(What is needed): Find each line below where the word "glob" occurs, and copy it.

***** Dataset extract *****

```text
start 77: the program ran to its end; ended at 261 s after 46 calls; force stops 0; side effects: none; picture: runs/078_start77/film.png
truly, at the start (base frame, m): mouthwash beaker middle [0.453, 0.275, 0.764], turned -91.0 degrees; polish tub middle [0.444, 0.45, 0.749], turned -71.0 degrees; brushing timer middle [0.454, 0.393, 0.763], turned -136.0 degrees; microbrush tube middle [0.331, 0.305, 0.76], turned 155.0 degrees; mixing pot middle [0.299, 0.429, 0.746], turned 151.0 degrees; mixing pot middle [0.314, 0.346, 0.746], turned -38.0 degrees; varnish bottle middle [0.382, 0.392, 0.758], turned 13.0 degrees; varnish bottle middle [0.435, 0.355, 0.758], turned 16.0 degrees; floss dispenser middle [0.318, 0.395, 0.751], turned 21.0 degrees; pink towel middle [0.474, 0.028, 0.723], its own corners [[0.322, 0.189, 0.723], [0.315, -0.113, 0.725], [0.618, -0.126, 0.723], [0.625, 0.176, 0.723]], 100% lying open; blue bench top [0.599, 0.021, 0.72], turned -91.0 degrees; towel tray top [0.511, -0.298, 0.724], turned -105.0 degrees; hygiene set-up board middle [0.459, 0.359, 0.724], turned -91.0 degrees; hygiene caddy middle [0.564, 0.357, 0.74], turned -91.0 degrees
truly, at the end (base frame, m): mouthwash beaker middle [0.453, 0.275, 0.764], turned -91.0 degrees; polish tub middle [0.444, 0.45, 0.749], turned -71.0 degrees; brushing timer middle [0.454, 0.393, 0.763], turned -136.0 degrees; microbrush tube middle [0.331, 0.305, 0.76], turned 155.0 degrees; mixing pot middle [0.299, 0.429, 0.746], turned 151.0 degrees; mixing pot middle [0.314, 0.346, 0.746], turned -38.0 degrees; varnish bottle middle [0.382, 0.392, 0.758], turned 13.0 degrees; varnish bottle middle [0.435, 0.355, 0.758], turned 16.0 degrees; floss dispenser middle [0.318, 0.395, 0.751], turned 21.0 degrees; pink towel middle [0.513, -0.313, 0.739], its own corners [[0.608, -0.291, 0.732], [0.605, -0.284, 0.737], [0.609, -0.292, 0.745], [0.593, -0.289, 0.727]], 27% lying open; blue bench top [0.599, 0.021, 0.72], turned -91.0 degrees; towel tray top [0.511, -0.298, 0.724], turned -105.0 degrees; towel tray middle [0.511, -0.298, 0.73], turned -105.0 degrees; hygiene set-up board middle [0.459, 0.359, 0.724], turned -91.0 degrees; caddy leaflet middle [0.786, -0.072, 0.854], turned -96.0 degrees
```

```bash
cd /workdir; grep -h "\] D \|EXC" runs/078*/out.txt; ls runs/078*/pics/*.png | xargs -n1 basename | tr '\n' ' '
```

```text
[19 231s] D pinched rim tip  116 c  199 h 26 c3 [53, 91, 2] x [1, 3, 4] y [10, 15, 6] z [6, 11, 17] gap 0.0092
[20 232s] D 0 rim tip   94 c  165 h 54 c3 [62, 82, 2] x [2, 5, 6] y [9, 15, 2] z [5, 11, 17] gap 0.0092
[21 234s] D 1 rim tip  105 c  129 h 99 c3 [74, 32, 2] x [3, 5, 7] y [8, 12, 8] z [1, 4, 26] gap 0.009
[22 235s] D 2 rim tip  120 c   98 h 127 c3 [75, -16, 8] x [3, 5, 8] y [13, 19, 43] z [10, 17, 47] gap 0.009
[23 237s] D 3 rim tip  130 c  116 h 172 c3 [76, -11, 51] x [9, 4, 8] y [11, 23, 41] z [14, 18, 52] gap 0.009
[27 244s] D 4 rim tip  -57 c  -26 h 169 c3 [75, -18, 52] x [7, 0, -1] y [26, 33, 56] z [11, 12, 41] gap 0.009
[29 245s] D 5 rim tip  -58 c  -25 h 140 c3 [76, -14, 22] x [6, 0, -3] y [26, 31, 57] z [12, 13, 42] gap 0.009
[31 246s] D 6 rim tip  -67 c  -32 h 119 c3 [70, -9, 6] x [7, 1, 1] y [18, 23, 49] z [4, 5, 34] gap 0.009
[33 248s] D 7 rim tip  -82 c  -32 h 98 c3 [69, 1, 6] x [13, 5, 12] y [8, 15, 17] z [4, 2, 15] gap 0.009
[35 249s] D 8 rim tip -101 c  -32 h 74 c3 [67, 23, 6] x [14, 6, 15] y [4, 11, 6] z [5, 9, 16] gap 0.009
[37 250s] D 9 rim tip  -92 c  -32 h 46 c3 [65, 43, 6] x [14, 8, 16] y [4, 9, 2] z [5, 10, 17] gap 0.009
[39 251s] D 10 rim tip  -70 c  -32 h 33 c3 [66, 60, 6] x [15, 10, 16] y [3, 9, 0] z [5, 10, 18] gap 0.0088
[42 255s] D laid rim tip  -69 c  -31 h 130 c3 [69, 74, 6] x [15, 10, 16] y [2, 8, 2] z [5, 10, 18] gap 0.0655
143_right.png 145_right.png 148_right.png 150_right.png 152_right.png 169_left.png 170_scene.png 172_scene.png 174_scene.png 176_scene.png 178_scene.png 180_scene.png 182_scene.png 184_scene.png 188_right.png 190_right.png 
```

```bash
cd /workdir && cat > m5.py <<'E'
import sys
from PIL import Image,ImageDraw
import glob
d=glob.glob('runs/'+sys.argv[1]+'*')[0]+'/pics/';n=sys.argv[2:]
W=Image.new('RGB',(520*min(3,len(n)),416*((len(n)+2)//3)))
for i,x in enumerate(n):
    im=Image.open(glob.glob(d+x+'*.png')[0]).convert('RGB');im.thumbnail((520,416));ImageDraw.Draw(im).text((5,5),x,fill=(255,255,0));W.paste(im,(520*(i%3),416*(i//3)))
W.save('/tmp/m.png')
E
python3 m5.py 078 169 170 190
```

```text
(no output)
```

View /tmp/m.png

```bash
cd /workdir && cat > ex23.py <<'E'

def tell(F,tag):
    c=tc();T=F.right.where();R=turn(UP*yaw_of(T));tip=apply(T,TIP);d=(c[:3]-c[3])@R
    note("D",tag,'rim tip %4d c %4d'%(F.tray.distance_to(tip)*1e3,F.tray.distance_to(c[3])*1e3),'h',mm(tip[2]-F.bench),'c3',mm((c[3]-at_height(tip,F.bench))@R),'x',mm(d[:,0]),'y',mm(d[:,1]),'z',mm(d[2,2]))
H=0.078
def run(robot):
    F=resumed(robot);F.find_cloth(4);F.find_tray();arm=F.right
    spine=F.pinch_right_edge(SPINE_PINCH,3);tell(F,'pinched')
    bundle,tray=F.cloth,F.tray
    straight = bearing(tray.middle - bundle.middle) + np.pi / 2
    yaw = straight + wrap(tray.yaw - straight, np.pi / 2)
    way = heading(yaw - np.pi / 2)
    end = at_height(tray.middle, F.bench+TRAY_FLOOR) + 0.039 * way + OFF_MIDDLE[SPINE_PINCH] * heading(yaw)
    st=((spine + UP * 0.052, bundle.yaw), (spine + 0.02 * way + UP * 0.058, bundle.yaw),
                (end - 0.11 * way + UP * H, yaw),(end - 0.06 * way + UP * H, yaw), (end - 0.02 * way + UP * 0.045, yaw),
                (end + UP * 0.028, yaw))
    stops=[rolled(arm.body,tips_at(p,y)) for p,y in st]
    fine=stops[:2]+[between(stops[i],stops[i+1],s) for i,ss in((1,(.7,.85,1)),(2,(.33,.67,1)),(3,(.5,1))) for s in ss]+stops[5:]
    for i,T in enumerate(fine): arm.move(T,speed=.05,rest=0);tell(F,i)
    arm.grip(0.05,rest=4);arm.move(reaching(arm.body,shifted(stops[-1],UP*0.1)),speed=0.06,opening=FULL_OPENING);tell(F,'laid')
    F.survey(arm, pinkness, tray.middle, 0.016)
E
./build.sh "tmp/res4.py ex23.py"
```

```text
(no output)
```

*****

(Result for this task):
import glob
d=glob.glob('runs/'+sys.argv[1]+'*')[0]+'/pics/';n=sys.argv[2:]
    im=Image.open(glob.glob(d+x+'*.png')[0]).convert('RGB');im.thumbnail((520,416));ImageDraw.Draw(im).text((5,5),x,fill=(255,255,0));W.paste(im,(520*(i%3),416*(i//3)))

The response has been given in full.